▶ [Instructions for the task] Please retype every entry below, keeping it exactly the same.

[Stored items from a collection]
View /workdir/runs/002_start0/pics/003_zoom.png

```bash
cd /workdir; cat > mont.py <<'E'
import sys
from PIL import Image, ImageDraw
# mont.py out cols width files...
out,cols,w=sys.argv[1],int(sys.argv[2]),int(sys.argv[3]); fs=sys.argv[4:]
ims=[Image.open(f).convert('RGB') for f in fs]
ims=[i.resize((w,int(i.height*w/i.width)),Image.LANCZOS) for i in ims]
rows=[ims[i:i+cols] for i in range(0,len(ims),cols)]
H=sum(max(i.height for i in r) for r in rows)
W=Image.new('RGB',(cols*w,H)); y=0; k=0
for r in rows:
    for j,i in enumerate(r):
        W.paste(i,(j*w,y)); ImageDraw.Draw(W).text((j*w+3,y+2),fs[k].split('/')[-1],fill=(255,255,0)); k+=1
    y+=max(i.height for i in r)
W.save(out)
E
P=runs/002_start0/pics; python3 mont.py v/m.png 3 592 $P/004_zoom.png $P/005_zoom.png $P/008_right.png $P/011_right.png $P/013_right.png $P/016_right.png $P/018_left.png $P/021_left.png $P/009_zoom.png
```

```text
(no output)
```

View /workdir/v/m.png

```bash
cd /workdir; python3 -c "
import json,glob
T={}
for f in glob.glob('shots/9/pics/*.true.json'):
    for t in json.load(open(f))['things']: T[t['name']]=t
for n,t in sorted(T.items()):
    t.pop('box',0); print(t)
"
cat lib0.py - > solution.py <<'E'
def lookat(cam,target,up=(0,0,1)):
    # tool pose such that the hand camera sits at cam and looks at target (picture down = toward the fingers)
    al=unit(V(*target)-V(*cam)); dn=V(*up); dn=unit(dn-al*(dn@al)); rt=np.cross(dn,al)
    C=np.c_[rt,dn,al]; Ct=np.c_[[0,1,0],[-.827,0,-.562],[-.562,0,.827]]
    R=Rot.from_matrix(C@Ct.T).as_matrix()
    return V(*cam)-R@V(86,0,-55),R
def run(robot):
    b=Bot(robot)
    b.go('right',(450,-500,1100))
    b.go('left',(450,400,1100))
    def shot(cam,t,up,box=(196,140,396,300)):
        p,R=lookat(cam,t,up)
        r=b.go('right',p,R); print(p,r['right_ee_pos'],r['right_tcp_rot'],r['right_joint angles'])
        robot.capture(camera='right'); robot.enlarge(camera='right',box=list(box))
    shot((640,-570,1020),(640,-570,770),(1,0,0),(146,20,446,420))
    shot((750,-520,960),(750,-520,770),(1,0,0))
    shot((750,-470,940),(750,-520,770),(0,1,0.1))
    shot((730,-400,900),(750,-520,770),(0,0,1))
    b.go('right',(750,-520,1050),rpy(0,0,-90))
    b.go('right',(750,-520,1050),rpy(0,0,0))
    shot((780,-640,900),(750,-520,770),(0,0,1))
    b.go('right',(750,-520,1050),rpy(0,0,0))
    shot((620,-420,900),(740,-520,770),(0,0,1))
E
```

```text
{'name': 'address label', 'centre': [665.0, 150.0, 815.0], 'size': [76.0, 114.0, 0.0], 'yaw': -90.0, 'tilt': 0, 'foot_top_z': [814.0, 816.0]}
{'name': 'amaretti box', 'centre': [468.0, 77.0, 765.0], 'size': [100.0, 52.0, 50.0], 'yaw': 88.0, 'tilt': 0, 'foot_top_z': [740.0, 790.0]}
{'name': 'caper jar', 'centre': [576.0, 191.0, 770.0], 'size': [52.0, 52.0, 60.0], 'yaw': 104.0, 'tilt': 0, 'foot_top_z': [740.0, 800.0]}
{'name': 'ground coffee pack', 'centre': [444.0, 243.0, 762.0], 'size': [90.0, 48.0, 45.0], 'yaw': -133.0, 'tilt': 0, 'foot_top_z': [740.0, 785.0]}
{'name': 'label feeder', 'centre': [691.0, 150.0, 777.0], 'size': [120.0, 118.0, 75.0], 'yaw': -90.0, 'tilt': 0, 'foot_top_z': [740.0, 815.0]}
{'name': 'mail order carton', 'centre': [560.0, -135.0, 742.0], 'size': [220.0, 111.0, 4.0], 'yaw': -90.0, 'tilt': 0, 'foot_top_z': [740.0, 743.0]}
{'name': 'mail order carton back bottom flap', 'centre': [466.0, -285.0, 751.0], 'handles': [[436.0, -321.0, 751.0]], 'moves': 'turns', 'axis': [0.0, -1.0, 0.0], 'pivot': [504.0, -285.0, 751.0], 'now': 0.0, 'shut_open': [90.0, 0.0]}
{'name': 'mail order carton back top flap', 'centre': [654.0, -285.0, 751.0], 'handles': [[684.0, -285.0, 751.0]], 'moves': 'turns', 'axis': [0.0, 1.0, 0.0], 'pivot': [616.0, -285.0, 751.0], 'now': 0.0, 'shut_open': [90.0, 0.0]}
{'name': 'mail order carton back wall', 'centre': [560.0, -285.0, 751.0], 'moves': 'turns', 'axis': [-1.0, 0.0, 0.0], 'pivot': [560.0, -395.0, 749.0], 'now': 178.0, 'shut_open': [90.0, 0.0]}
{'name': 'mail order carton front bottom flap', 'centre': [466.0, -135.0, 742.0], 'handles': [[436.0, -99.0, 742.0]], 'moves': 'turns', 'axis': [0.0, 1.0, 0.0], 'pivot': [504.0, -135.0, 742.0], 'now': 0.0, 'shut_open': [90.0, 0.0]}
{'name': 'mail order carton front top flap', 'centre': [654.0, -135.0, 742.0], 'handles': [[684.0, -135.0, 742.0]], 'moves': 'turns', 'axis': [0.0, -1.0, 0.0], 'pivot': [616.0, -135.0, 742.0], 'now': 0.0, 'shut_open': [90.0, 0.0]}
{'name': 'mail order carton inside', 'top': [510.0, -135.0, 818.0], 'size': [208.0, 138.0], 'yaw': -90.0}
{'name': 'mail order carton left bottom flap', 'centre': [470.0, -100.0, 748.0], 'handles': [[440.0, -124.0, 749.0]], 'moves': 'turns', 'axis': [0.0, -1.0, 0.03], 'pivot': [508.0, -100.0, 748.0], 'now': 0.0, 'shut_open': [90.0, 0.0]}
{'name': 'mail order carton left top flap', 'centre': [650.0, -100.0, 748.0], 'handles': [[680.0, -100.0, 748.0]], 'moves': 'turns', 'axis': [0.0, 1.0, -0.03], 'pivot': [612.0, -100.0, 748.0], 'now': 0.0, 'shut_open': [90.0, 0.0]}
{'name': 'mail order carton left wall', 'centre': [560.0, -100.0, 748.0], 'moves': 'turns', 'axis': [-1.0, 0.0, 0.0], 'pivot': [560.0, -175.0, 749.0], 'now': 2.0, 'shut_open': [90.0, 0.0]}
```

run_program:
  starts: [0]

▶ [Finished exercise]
View /workdir/runs/002_start0/pics/003_zoom.png

```bash
cd /workdir; cat > mont.py <<'E'
import sys
from PIL import Image, ImageDraw
# mont.py out cols width files...
out,cols,w=sys.argv[1],int(sys.argv[2]),int(sys.argv[3]); fs=sys.argv[4:]
ims=[Image.open(f).convert('RGB') for f in fs]
ims=[i.resize((w,int(i.height*w/i.width)),Image.LANCZOS) for i in ims]
rows=[ims[i:i+cols] for i in range(0,len(ims),cols)]
H=sum(max(i.height for i in r) for r in rows)
W=Image.new('RGB',(cols*w,H)); y=0; k=0
for r in rows:
    for j,i in enumerate(r):
        W.paste(i,(j*w,y)); ImageDraw.Draw(W).text((j*w+3,y+2),fs[k].split('/')[-1],fill=(255,255,0)); k+=1
    y+=max(i.height for i in r)
W.save(out)
E
P=runs/002_start0/pics; python3 mont.py v/m.png 3 592 $P/004_zoom.png $P/005_zoom.png $P/008_right.png $P/011_right.png $P/013_right.png $P/016_right.png $P/018_left.png $P/021_left.png $P/009_zoom.png
```

```text
(no output)
```

View /workdir/v/m.png

```bash
cd /workdir; python3 -c "
import json,glob
T={}
for f in glob.glob('shots/9/pics/*.true.json'):
    for t in json.load(open(f))['things']: T[t['name']]=t
for n,t in sorted(T.items()):
    t.pop('box',0); print(t)
"
cat lib0.py - > solution.py <<'E'
def lookat(cam,target,up=(0,0,1)):
    # tool pose such that the hand camera sits at cam and looks at target (picture down = toward the fingers)
    al=unit(V(*target)-V(*cam)); dn=V(*up); dn=unit(dn-al*(dn@al)); rt=np.cross(dn,al)
    C=np.c_[rt,dn,al]; Ct=np.c_[[0,1,0],[-.827,0,-.562],[-.562,0,.827]]
    R=Rot.from_matrix(C@Ct.T).as_matrix()
    return V(*cam)-R@V(86,0,-55),R
def run(robot):
    b=Bot(robot)
    b.go('right',(450,-500,1100))
    b.go('left',(450,400,1100))
    def shot(cam,t,up,box=(196,140,396,300)):
        p,R=lookat(cam,t,up)
        r=b.go('right',p,R); print(p,r['right_ee_pos'],r['right_tcp_rot'],r['right_joint angles'])
        robot.capture(camera='right'); robot.enlarge(camera='right',box=list(box))
    shot((640,-570,1020),(640,-570,770),(1,0,0),(146,20,446,420))
    shot((750,-520,960),(750,-520,770),(1,0,0))
    shot((750,-470,940),(750,-520,770),(0,1,0.1))
    shot((730,-400,900),(750,-520,770),(0,0,1))
    b.go('right',(750,-520,1050),rpy(0,0,-90))
    b.go('right',(750,-520,1050),rpy(0,0,0))
    shot((780,-640,900),(750,-520,770),(0,0,1))
    b.go('right',(750,-520,1050),rpy(0,0,0))
    shot((620,-420,900),(740,-520,770),(0,0,1))
E
```

```text
{'name': 'address label', 'centre': [665.0, 150.0, 815.0], 'size': [76.0, 114.0, 0.0], 'yaw': -90.0, 'tilt': 0, 'foot_top_z': [814.0, 816.0]}
{'name': 'amaretti box', 'centre': [468.0, 77.0, 765.0], 'size': [100.0, 52.0, 50.0], 'yaw': 88.0, 'tilt': 0, 'foot_top_z': [740.0, 790.0]}
{'name': 'caper jar', 'centre': [576.0, 191.0, 770.0], 'size': [52.0, 52.0, 60.0], 'yaw': 104.0, 'tilt': 0, 'foot_top_z': [740.0, 800.0]}
{'name': 'ground coffee pack', 'centre': [444.0, 243.0, 762.0], 'size': [90.0, 48.0, 45.0], 'yaw': -133.0, 'tilt': 0, 'foot_top_z': [740.0, 785.0]}
{'name': 'label feeder', 'centre': [691.0, 150.0, 777.0], 'size': [120.0, 118.0, 75.0], 'yaw': -90.0, 'tilt': 0, 'foot_top_z': [740.0, 815.0]}
{'name': 'mail order carton', 'centre': [560.0, -135.0, 742.0], 'size': [220.0, 111.0, 4.0], 'yaw': -90.0, 'tilt': 0, 'foot_top_z': [740.0, 743.0]}
{'name': 'mail order carton back bottom flap', 'centre': [466.0, -285.0, 751.0], 'handles': [[436.0, -321.0, 751.0]], 'moves': 'turns', 'axis': [0.0, -1.0, 0.0], 'pivot': [504.0, -285.0, 751.0], 'now': 0.0, 'shut_open': [90.0, 0.0]}
{'name': 'mail order carton back top flap', 'centre': [654.0, -285.0, 751.0], 'handles': [[684.0, -285.0, 751.0]], 'moves': 'turns', 'axis': [0.0, 1.0, 0.0], 'pivot': [616.0, -285.0, 751.0], 'now': 0.0, 'shut_open': [90.0, 0.0]}
{'name': 'mail order carton back wall', 'centre': [560.0, -285.0, 751.0], 'moves': 'turns', 'axis': [-1.0, 0.0, 0.0], 'pivot': [560.0, -395.0, 749.0], 'now': 178.0, 'shut_open': [90.0, 0.0]}
{'name': 'mail order carton front bottom flap', 'centre': [466.0, -135.0, 742.0], 'handles': [[436.0, -99.0, 742.0]], 'moves': 'turns', 'axis': [0.0, 1.0, 0.0], 'pivot': [504.0, -135.0, 742.0], 'now': 0.0, 'shut_open': [90.0, 0.0]}
{'name': 'mail order carton front top flap', 'centre': [654.0, -135.0, 742.0], 'handles': [[684.0, -135.0, 742.0]], 'moves': 'turns', 'axis': [0.0, -1.0, 0.0], 'pivot': [616.0, -135.0, 742.0], 'now': 0.0, 'shut_open': [90.0, 0.0]}
{'name': 'mail order carton inside', 'top': [510.0, -135.0, 818.0], 'size': [208.0, 138.0], 'yaw': -90.0}
{'name': 'mail order carton left bottom flap', 'centre': [470.0, -100.0, 748.0], 'handles': [[440.0, -124.0, 749.0]], 'moves': 'turns', 'axis': [0.0, -1.0, 0.03], 'pivot': [508.0, -100.0, 748.0], 'now': 0.0, 'shut_open': [90.0, 0.0]}
{'name': 'mail order carton left top flap', 'centre': [650.0, -100.0, 748.0], 'handles': [[680.0, -100.0, 748.0]], 'moves': 'turns', 'axis': [0.0, 1.0, -0.03], 'pivot': [612.0, -100.0, 748.0], 'now': 0.0, 'shut_open': [90.0, 0.0]}
{'name': 'mail order carton left wall', 'centre': [560.0, -100.0, 748.0], 'moves': 'turns', 'axis': [-1.0, 0.0, 0.0], 'pivot': [560.0, -175.0, 749.0], 'now': 2.0, 'shut_open': [90.0, 0.0]}
```

run_program:
  starts: [0]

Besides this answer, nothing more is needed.